With no real answers on what to do, and this was after a phone call to AT&T, who at this time was supposedly not completely aware of the issue, and a phone call made by AT&T to Samsung while I was on the line
Yeah... no,
that was a waste of your time. Those guys, seriously, are mostly just reading down a troubleshooting checklist which presumes that whatever's wrong is the user's error. One needs to get way beyond those front-line support people to someone who's got advanced training; and the truth is that with a device like the Note, that better trained person almost really needs to have the device in his/her hands to really and truly figure it out with any efficiency.
a friend suggested I do a factory reset, using the reset option in the "Settings" and so I did. I noticed some difference in the lag (not nearly enough though) but the battery issue remained.
The factory reset would not help. Let me explain why...
Factory resetting a phone simply puts it back to the way it shipped from the factory. That's it. It simply reformats all the internal storage and then copies the factory-installed operating system from a
read-
only
memory (ROM) chip back to said storage, and initializes it so it'll fire-up when next the phone is booted; and then it reboots the phone.
Whenever you do an OS upgrade, an entirely new OS is "flashed" to that ROM chip; and so the next factory reset done after the OS upgrade doesn't bring the phone back to how it came from the factory but, rather, to how it would have come from the factory had the newly-upgraded-to operating system been flashed to said ROM chip back at the factory.
For example: if the phone came from the factory with 2.3.6 Gingerbread on it (or whatever came on it... doesn't matter, for our purposes, here; let's just say it was 2.3.6); and then if it's used for a while as a 2.3.6 phone; and then if a factory reset is done, the phone goes back to how it shipped from the factory with 2.3.6 Gingerbread on it. However, if the phone shipped from the factory with 2.3.6 Gingerbread on it is field OS updated/upgraded to 4.1.2 Jelly Bean, and then is used for a while as a 4.1.2 phone; then if it is factory reset, it will not be reset all the way back to 2.3.6 Gingerbread. Rather, it will be reset to how it would have come from the factory had it come from said factory with 4.1.2 on it; and that's because after the field update/upgrade, 2.3.6 Gingerbread is no longer on that ROM; rather, 4.1.2 Jelly Bean is now what's flashed to said ROM, and so that's all the phone can "factory" reset back to.
In other words, whatever OS is flashed to that ROM chip -- whether it gets so flashed at the factory, or in the field -- is what gets copied to internal storage and initialized for next-phone-boot-up during a factory reset.
And so here's how that's now impacting you: If the field OS update/upgrade goes badly so that what ends-up flashed to that ROM chip is a mess, then a
mess is what gets copied to internal storage and initialized for next-phone-boot-up during a factory reset. So that's why your factory resetting of your phone didn't really fix anything, to speak of... because what's on its ROM is a mess on account of a partially-failed OS update/upgrade.

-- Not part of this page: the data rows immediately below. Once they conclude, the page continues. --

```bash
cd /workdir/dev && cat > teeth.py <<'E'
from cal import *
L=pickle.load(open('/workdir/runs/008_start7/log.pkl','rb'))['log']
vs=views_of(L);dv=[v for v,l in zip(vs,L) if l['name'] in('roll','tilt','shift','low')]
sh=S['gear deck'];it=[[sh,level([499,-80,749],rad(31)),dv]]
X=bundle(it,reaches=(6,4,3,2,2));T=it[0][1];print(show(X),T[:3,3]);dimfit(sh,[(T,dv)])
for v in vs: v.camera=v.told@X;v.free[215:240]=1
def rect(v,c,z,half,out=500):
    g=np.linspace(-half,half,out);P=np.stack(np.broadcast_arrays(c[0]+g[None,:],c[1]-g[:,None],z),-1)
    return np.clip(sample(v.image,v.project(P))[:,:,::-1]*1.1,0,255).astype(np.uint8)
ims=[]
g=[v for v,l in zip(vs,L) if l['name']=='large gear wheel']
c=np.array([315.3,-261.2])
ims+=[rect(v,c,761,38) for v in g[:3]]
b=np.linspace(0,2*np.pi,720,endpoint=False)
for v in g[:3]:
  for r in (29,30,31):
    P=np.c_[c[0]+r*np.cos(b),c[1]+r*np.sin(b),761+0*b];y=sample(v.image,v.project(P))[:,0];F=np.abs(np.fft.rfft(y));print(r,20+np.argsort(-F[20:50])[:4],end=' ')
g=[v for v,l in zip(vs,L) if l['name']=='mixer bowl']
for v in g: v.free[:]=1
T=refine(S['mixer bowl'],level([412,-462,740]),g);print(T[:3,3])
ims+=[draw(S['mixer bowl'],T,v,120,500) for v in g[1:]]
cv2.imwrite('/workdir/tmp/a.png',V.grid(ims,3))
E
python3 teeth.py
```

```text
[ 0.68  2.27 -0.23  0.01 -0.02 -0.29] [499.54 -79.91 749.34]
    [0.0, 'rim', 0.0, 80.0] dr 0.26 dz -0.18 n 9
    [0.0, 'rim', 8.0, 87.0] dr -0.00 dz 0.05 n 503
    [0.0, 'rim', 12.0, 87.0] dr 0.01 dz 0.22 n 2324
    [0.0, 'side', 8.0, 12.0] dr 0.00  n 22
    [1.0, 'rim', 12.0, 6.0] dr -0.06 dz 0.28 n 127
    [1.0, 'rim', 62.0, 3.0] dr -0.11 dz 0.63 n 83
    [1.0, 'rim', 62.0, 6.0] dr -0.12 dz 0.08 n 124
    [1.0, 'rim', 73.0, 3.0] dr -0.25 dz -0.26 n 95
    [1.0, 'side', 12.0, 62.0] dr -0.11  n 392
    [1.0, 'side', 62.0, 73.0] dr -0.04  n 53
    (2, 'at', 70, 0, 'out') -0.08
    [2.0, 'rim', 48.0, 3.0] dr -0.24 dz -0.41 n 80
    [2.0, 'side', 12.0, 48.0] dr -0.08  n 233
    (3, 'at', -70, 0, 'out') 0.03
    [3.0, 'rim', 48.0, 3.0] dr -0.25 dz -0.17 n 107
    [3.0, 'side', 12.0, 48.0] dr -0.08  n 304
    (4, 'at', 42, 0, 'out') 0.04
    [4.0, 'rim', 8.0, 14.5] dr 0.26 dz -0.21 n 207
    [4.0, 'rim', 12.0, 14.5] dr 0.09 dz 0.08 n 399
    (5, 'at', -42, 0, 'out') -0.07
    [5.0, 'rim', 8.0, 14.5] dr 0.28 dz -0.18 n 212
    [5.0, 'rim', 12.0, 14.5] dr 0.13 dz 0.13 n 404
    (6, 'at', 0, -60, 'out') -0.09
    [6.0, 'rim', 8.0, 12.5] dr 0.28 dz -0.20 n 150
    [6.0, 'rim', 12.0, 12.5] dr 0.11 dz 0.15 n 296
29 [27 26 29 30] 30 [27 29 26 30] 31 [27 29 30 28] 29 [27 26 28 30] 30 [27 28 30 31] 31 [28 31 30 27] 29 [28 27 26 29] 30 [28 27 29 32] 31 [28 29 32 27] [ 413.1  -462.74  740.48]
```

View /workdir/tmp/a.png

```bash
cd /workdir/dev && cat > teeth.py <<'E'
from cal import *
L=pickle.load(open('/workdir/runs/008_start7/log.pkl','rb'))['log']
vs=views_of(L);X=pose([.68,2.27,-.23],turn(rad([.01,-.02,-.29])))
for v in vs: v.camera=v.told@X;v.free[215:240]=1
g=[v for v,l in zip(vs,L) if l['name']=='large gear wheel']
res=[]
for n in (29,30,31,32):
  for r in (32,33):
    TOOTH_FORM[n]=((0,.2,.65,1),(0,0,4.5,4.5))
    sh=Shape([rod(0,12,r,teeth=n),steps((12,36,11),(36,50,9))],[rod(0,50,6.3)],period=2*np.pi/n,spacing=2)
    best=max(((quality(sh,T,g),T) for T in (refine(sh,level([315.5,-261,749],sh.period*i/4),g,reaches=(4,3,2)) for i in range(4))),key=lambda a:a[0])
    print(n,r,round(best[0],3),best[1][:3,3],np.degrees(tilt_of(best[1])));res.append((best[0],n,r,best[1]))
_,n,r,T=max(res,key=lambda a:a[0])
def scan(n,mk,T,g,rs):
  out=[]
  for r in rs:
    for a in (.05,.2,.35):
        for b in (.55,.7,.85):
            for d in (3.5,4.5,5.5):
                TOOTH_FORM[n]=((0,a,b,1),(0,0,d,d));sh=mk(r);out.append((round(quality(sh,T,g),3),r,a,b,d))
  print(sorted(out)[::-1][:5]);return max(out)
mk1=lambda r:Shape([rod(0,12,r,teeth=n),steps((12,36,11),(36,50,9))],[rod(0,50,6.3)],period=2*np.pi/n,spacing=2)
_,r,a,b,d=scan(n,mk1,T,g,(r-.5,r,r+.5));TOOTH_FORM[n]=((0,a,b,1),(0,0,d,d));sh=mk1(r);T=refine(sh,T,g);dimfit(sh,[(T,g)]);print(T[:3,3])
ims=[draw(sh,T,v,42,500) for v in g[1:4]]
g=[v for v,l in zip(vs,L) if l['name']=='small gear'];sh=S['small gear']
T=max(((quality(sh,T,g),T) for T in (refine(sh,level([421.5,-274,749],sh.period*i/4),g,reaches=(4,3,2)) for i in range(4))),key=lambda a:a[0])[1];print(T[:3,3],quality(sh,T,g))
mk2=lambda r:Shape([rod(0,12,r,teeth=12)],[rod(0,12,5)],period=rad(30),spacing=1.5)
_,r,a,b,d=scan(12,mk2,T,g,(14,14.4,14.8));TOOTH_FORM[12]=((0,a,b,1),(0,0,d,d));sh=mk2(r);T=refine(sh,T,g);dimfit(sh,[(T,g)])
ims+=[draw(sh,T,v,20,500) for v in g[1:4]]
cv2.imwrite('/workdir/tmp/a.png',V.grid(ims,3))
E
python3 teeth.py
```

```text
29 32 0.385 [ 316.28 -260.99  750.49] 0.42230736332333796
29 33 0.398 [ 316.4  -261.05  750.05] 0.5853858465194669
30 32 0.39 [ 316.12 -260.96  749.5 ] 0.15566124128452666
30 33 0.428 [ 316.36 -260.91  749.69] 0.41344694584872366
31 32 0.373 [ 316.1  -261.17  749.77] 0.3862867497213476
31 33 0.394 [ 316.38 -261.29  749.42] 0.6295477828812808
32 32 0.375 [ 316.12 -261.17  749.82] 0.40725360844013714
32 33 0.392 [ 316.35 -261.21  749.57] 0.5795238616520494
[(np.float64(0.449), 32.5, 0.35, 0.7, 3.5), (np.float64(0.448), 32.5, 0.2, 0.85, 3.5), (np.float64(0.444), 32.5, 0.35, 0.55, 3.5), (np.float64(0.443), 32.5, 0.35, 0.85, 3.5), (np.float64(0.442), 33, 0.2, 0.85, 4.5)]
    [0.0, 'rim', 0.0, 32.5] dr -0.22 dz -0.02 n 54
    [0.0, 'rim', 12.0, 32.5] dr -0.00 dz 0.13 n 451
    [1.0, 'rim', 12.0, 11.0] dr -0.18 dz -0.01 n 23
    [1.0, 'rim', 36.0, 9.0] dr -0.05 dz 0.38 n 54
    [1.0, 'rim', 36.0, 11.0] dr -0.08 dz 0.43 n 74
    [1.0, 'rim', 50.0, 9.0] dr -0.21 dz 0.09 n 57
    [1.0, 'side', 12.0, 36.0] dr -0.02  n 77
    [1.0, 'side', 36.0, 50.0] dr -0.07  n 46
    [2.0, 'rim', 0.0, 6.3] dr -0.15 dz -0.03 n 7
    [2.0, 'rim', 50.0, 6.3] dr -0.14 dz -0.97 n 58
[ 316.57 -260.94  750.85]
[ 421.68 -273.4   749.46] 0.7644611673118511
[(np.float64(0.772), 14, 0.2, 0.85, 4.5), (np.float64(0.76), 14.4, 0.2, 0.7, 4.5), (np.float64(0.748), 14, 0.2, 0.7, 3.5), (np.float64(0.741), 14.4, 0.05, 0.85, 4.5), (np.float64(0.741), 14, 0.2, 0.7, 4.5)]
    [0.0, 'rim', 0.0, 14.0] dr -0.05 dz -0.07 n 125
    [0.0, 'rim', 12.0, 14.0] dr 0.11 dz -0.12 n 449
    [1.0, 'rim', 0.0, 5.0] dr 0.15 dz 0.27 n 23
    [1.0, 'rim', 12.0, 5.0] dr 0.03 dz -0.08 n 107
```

Now, my question for you is this. After reading ALL of your posts and feeling that I would be able to follow your instructions on doing a proper upgrade, do you think it would benefit me to do so given the fact that I did NOT do a reset of any kind prior to my upgrade? I know I read in your posts that after one has done the upgrade and did not do a GSM reset, we are then stuck with OS files that are a mixture of the two OS's. Please correct me if I misunderstood or quoted you wrong. Could it benefit me in any way to do a GSM reset and then the upgrade?
No, sadly... not at this point. And that's because the phone thinks its at 4.1.2 Jelly Bean -- albeit a messed-up implementation thereof -- and so neither KIES nor any check for updates OTA will trigger the phone into believing it needs to be updated/upgraded. The phone (mistakenly, of course) thinks it's fine; it thinks it's updated/upgraded to 4.1.2 Jelly Bean, and doesn't even know it's sick.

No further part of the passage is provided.